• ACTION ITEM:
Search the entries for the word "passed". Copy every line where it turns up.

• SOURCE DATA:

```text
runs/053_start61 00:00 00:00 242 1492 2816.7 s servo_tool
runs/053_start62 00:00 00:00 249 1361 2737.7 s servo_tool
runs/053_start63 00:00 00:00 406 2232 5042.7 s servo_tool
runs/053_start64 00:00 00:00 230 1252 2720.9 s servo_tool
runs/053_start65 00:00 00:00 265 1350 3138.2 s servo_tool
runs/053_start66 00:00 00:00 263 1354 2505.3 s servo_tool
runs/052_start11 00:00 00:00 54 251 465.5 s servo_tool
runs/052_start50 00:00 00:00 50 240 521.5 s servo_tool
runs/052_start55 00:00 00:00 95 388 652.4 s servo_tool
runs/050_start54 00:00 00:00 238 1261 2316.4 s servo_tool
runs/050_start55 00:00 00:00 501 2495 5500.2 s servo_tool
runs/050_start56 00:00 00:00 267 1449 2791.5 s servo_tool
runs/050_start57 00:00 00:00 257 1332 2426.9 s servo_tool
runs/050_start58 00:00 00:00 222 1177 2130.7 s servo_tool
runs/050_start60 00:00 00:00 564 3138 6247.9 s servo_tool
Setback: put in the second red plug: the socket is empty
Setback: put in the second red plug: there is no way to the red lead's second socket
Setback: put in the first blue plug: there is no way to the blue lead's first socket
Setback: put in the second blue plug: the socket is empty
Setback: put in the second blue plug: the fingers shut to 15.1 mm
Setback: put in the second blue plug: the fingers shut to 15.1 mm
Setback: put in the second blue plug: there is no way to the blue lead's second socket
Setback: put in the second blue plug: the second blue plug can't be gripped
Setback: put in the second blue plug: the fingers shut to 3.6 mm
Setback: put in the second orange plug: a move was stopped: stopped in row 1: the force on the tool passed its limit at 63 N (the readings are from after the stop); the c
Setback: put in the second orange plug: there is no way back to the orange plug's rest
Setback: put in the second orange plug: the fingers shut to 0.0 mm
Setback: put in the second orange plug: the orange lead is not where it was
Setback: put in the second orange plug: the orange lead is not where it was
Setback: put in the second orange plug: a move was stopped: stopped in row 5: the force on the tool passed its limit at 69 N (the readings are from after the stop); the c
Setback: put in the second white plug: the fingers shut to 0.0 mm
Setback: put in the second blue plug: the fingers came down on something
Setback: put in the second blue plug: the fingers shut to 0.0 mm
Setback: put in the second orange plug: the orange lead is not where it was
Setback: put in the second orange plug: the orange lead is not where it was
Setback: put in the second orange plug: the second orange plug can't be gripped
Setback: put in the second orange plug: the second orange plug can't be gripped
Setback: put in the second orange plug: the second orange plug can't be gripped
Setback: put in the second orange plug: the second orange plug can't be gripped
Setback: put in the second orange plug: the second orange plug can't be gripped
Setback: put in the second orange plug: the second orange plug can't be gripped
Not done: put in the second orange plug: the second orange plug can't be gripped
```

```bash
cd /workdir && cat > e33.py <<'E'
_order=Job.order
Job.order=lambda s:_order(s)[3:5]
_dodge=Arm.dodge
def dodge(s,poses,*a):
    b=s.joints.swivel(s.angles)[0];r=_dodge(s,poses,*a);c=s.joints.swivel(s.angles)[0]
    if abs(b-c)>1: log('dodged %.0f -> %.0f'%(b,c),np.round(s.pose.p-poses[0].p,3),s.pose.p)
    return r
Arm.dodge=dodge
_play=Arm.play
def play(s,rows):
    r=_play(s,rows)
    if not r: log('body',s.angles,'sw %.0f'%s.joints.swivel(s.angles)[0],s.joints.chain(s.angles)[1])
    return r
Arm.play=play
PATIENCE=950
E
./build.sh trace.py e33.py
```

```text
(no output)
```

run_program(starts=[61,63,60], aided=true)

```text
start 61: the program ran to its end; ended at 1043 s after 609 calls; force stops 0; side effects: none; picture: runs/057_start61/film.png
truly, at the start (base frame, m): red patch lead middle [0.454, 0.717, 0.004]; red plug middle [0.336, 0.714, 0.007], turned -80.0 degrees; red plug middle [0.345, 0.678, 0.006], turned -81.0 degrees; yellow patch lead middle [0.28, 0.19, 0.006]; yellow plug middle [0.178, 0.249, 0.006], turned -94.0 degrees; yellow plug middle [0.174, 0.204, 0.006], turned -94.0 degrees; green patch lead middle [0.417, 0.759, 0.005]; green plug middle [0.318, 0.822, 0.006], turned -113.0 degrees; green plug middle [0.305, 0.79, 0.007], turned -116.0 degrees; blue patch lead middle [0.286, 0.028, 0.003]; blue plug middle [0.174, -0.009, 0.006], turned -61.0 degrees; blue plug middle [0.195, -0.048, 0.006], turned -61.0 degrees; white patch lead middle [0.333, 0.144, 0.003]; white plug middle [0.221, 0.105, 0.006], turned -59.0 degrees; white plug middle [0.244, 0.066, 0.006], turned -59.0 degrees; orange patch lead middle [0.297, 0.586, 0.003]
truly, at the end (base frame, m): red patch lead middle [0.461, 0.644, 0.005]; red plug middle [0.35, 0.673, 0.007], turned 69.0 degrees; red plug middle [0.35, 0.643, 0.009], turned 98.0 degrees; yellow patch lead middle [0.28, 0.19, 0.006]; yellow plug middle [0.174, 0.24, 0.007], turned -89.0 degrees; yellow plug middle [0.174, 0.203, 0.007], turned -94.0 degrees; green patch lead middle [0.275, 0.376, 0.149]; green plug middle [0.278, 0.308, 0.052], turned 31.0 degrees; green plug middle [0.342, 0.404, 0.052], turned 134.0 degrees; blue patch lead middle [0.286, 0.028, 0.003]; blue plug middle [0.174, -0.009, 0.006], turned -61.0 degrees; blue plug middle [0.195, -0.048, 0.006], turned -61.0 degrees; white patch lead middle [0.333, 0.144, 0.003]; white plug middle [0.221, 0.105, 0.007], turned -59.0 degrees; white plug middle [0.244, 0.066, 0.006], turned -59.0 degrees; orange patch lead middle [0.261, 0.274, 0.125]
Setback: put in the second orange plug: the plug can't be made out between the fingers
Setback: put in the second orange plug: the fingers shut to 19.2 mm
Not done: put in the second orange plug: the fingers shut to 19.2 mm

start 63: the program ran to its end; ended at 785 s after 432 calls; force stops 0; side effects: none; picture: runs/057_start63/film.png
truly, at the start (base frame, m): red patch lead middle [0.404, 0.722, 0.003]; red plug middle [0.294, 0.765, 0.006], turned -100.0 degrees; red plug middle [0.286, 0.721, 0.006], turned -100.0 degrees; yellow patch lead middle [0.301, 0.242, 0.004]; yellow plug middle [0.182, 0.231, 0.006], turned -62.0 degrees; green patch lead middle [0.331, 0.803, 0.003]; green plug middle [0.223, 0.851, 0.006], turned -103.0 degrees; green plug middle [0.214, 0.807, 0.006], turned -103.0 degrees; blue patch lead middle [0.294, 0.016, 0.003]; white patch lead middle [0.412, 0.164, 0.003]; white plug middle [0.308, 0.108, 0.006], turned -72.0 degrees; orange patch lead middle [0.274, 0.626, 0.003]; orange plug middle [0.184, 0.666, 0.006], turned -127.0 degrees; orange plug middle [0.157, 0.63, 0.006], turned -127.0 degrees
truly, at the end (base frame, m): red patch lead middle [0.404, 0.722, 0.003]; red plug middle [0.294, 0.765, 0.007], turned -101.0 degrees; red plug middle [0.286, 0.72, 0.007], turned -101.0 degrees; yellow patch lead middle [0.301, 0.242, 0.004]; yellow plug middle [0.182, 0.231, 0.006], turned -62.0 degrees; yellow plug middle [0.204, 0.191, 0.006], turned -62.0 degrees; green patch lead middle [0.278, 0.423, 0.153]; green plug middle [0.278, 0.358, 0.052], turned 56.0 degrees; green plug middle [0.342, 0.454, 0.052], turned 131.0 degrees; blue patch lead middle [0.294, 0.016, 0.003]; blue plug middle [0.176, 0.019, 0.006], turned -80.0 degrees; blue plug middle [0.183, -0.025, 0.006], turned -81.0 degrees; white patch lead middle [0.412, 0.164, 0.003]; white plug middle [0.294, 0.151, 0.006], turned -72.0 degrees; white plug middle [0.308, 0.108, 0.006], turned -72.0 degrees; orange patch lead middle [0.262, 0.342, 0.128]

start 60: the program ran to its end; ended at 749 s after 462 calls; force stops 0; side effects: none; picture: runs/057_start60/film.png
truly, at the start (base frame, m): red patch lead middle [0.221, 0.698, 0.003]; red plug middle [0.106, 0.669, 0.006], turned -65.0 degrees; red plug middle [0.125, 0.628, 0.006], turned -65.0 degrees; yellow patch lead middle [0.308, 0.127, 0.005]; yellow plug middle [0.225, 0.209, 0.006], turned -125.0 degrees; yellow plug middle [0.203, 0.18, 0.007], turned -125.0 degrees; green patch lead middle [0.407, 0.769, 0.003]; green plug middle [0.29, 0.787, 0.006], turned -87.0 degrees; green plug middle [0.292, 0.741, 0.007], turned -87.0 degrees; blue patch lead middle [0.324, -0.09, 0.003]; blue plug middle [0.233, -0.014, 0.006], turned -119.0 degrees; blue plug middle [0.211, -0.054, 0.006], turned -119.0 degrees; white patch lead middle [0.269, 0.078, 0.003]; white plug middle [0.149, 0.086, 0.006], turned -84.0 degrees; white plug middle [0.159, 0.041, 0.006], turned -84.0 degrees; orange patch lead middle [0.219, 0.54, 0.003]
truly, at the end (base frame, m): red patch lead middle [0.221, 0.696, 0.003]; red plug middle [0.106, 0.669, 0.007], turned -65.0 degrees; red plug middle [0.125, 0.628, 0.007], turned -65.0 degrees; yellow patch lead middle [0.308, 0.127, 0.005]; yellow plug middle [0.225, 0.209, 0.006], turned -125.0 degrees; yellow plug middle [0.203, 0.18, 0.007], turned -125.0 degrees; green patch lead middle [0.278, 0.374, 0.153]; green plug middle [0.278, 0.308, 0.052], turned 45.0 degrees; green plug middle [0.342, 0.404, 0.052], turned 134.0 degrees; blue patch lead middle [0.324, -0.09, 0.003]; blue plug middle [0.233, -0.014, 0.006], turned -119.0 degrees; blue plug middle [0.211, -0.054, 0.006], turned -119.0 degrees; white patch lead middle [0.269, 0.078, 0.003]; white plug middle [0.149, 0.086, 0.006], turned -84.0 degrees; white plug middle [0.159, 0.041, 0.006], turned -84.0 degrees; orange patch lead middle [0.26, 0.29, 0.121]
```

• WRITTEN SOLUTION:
Setback: put in the second orange plug: a move was stopped: stopped in row 1: the force on the tool passed its limit at 63 N (the readings are from after the stop); the c
Setback: put in the second orange plug: a move was stopped: stopped in row 5: the force on the tool passed its limit at 69 N (the readings are from after the stop); the c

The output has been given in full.